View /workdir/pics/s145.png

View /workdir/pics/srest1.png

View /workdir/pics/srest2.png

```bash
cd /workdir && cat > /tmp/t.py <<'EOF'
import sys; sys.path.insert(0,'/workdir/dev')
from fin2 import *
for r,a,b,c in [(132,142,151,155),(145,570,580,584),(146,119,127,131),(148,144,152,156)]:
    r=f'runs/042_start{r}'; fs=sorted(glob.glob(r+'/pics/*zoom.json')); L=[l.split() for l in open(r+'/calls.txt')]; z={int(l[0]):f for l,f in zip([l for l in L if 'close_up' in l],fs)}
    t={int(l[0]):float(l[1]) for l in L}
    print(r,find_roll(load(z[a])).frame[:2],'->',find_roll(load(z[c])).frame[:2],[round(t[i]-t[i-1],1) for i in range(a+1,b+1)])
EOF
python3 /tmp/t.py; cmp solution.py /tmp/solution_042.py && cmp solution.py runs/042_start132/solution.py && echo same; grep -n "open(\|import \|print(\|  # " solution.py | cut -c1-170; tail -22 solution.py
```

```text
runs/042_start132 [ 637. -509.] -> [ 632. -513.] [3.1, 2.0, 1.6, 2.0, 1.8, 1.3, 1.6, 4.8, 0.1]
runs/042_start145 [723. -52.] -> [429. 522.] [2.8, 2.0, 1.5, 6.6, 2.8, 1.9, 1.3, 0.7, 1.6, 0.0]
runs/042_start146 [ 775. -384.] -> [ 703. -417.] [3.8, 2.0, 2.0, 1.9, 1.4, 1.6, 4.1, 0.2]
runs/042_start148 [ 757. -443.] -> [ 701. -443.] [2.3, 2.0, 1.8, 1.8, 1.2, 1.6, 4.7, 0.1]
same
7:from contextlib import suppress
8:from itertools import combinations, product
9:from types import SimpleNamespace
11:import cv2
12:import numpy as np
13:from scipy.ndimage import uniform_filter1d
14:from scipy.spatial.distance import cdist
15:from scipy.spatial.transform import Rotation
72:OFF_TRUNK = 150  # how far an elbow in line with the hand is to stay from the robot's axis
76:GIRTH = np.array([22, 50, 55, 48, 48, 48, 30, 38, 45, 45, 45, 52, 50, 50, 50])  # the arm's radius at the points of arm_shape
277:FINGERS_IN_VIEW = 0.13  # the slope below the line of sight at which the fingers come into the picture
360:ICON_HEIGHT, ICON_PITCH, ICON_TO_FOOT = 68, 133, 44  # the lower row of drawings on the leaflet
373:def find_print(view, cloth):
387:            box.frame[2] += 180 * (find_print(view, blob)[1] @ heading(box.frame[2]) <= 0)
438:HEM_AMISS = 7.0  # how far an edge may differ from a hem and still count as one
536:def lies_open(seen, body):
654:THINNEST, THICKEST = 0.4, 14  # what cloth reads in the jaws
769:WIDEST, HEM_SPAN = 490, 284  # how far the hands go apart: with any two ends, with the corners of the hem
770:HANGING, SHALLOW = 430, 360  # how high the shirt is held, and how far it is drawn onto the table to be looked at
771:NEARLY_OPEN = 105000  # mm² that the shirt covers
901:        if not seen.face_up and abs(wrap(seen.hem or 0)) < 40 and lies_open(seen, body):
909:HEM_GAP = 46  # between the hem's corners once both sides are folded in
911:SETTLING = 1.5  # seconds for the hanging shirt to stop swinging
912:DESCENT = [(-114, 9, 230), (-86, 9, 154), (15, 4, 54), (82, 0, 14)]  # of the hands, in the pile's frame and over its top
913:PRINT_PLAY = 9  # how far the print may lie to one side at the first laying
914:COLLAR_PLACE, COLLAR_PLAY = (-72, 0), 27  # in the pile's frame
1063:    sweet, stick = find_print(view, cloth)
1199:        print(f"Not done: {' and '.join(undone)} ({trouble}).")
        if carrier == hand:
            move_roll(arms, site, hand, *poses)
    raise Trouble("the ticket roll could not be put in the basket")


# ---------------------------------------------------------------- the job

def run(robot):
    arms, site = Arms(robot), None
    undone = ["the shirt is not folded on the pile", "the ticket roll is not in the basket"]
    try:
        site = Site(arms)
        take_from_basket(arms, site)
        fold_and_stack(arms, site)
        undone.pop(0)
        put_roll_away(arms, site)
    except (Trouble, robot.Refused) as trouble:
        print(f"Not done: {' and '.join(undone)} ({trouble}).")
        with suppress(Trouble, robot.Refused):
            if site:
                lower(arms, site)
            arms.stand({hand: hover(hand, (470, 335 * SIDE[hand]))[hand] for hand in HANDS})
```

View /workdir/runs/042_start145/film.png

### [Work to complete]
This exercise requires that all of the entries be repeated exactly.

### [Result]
View /workdir/pics/s145.png

View /workdir/pics/srest1.png

View /workdir/pics/srest2.png

```bash
cd /workdir && cat > /tmp/t.py <<'EOF'
import sys; sys.path.insert(0,'/workdir/dev')
from fin2 import *
for r,a,b,c in [(132,142,151,155),(145,570,580,584),(146,119,127,131),(148,144,152,156)]:
    r=f'runs/042_start{r}'; fs=sorted(glob.glob(r+'/pics/*zoom.json')); L=[l.split() for l in open(r+'/calls.txt')]; z={int(l[0]):f for l,f in zip([l for l in L if 'close_up' in l],fs)}
    t={int(l[0]):float(l[1]) for l in L}
    print(r,find_roll(load(z[a])).frame[:2],'->',find_roll(load(z[c])).frame[:2],[round(t[i]-t[i-1],1) for i in range(a+1,b+1)])
EOF
python3 /tmp/t.py; cmp solution.py /tmp/solution_042.py && cmp solution.py runs/042_start132/solution.py && echo same; grep -n "open(\|import \|print(\|  # " solution.py | cut -c1-170; tail -22 solution.py
```

```text
runs/042_start132 [ 637. -509.] -> [ 632. -513.] [3.1, 2.0, 1.6, 2.0, 1.8, 1.3, 1.6, 4.8, 0.1]
runs/042_start145 [723. -52.] -> [429. 522.] [2.8, 2.0, 1.5, 6.6, 2.8, 1.9, 1.3, 0.7, 1.6, 0.0]
runs/042_start146 [ 775. -384.] -> [ 703. -417.] [3.8, 2.0, 2.0, 1.9, 1.4, 1.6, 4.1, 0.2]
runs/042_start148 [ 757. -443.] -> [ 701. -443.] [2.3, 2.0, 1.8, 1.8, 1.2, 1.6, 4.7, 0.1]
same
7:from contextlib import suppress
8:from itertools import combinations, product
9:from types import SimpleNamespace
11:import cv2
12:import numpy as np
13:from scipy.ndimage import uniform_filter1d
14:from scipy.spatial.distance import cdist
15:from scipy.spatial.transform import Rotation
72:OFF_TRUNK = 150  # how far an elbow in line with the hand is to stay from the robot's axis
76:GIRTH = np.array([22, 50, 55, 48, 48, 48, 30, 38, 45, 45, 45, 52, 50, 50, 50])  # the arm's radius at the points of arm_shape
277:FINGERS_IN_VIEW = 0.13  # the slope below the line of sight at which the fingers come into the picture
360:ICON_HEIGHT, ICON_PITCH, ICON_TO_FOOT = 68, 133, 44  # the lower row of drawings on the leaflet
373:def find_print(view, cloth):
387:            box.frame[2] += 180 * (find_print(view, blob)[1] @ heading(box.frame[2]) <= 0)
438:HEM_AMISS = 7.0  # how far an edge may differ from a hem and still count as one
536:def lies_open(seen, body):
654:THINNEST, THICKEST = 0.4, 14  # what cloth reads in the jaws
769:WIDEST, HEM_SPAN = 490, 284  # how far the hands go apart: with any two ends, with the corners of the hem
770:HANGING, SHALLOW = 430, 360  # how high the shirt is held, and how far it is drawn onto the table to be looked at
771:NEARLY_OPEN = 105000  # mm² that the shirt covers
901:        if not seen.face_up and abs(wrap(seen.hem or 0)) < 40 and lies_open(seen, body):
909:HEM_GAP = 46  # between the hem's corners once both sides are folded in
911:SETTLING = 1.5  # seconds for the hanging shirt to stop swinging
912:DESCENT = [(-114, 9, 230), (-86, 9, 154), (15, 4, 54), (82, 0, 14)]  # of the hands, in the pile's frame and over its top
913:PRINT_PLAY = 9  # how far the print may lie to one side at the first laying
914:COLLAR_PLACE, COLLAR_PLAY = (-72, 0), 27  # in the pile's frame
1063:    sweet, stick = find_print(view, cloth)
1199:        print(f"Not done: {' and '.join(undone)} ({trouble}).")
        if carrier == hand:
            move_roll(arms, site, hand, *poses)
    raise Trouble("the ticket roll could not be put in the basket")


# ---------------------------------------------------------------- the job

def run(robot):
    arms, site = Arms(robot), None
    undone = ["the shirt is not folded on the pile", "the ticket roll is not in the basket"]
    try:
        site = Site(arms)
        take_from_basket(arms, site)
        fold_and_stack(arms, site)
        undone.pop(0)
        put_roll_away(arms, site)
    except (Trouble, robot.Refused) as trouble:
        print(f"Not done: {' and '.join(undone)} ({trouble}).")
        with suppress(Trouble, robot.Refused):
            if site:
                lower(arms, site)
            arms.stand({hand: hover(hand, (470, 335 * SIDE[hand]))[hand] for hand in HANDS})
```

View /workdir/runs/042_start145/film.png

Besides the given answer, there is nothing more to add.